I do know she scared me.
She lifted and dropped me, repeatedly, ranting in anger. The pain.
I had no voice. No agency. I couldn’t physically move from the bed and felt frozen in place, in constant risk of physical harm. I wasn’t allowed out until I could pass the test: using hospital crutches to walk down the steep hospital stairs. Having visited recently as an adult, those stairs are steep and long. Felt like a reckless request at the time and still does now.
Weeks later, my bones hadn’t healed very well.
An X-ray showed they were slightly out of alignment.
They wondered: had I been clumsy again?
More treatment. More time.
Over time the body recovered. The nervous system remembered.
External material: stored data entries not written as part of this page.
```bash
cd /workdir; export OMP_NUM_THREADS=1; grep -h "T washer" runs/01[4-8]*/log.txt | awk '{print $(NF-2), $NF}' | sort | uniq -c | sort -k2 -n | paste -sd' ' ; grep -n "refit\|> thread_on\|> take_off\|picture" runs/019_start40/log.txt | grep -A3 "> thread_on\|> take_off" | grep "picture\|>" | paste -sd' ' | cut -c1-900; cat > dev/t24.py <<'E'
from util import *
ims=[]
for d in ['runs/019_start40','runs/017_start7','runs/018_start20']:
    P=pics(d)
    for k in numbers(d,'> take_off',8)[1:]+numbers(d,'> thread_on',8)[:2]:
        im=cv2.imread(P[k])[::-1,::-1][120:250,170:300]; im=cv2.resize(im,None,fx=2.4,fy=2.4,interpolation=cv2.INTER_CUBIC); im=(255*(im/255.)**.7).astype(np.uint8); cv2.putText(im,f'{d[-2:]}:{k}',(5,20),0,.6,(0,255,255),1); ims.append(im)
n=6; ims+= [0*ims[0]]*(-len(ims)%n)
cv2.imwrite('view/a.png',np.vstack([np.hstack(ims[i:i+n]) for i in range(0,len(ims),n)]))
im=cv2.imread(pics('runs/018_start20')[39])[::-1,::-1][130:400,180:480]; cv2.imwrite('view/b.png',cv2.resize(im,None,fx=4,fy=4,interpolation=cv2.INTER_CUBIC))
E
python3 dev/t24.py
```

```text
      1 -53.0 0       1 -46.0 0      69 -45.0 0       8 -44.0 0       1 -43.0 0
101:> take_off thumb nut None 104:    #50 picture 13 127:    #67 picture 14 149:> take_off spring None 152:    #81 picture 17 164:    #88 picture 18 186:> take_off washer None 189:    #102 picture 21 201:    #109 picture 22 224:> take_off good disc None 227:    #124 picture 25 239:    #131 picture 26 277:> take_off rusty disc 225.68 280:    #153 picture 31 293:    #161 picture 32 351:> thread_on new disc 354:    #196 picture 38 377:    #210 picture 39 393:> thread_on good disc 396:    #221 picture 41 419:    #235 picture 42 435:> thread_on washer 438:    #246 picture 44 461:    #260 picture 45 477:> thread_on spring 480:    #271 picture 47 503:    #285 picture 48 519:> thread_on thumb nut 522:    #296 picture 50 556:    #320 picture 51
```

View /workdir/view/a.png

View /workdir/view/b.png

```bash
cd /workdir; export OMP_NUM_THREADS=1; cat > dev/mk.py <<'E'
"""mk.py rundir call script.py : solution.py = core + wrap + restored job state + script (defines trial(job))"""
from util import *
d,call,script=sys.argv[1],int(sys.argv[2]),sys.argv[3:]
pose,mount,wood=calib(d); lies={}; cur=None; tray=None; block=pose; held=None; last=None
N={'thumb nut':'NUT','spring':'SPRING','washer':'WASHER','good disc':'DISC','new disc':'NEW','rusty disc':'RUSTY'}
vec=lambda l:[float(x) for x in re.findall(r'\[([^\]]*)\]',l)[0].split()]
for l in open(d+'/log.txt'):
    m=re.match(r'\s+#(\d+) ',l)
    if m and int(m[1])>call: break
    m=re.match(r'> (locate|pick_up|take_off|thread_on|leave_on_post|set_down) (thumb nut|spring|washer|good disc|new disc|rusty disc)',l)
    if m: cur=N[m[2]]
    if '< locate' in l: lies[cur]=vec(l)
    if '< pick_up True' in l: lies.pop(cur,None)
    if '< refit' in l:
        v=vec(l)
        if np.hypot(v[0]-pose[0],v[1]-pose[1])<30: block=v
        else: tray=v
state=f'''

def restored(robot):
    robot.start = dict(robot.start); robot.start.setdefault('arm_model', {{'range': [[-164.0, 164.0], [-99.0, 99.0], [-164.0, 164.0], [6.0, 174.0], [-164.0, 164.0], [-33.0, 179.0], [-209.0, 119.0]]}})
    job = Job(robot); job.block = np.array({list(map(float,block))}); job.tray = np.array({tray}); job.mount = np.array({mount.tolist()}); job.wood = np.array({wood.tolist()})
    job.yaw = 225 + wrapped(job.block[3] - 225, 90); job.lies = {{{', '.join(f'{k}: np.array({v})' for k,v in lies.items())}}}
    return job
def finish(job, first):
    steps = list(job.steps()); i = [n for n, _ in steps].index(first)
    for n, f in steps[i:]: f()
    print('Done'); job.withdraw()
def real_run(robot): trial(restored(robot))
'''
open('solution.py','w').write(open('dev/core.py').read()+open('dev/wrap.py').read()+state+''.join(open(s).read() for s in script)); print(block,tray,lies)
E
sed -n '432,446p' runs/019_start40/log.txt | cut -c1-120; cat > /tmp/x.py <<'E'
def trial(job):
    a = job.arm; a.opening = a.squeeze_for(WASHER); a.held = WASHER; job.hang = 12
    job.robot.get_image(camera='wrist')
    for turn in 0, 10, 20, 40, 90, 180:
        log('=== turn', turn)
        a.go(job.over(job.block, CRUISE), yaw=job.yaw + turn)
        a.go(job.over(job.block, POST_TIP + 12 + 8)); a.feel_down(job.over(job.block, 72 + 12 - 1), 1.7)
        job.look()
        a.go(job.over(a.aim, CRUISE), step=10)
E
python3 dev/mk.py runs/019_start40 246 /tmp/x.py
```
It sat inside. Visceral. Unspoken.
My visit was a snapshot in time. It wasn’t just happening to me. I wasn’t special. I wasn’t targeted.
I doubt I never crossed their minds again.
What was clear, even at that young age, was this:
We were tasks, not people.
This isn’t about knocking the NHS, even in the 80s. The tasks here involved the care of children. It feels more visceral. But this is a familiar story, across industries.
I’ve seen the same pattern, in different industries, in different countries. It’s human.
Often, it starts simply.
Not knowing to look.
Not taking time to see.
How many organisations lose sight of their purpose, the reason they exist?
How many drift into a cycle of tasks and day-to-day operational rhythm, losing sight of what matters?
How often do performance measures become proxies, cold to the messy human reality people feel? Driving unintended behaviours?
You get what you measure. It may not be what you intend.
What was it about the way things were organised on this ward that made people look for agency, for power or control over others?
This matters. For strategic delivery. For resilience. For connection. It shapes whether people act in ways that connect to purpose or merely finish tasks.
What about the leaders?
Real leadership means seeing what's happening, not just what you want to see.
It means creating cultures where people feel safe, seen, and valued, not just processed through a system.
Even so, the individuals involved were adults and had agency.
What happened to these people, that they had disengaged from the room in front of them?
Caught in their heads. Stuck in task mode. Unable to see the impact they were having. A primal contempt written on their faces, unknown to them, though even a child could see it.
A wake-up call.
How many of us, head down, leave a path of destruction we’ve become unaware of, just like those nurses in the 80s?
If we don’t take time to notice, we rarely see the shadow we cast through the systems we create.
Whatever level of role we hold in an organisation.
My conclusion?
While doing the work, don’t lose the reason for it.
Or yourself.
The discipline is to stay human. The ambition is to do something that matters.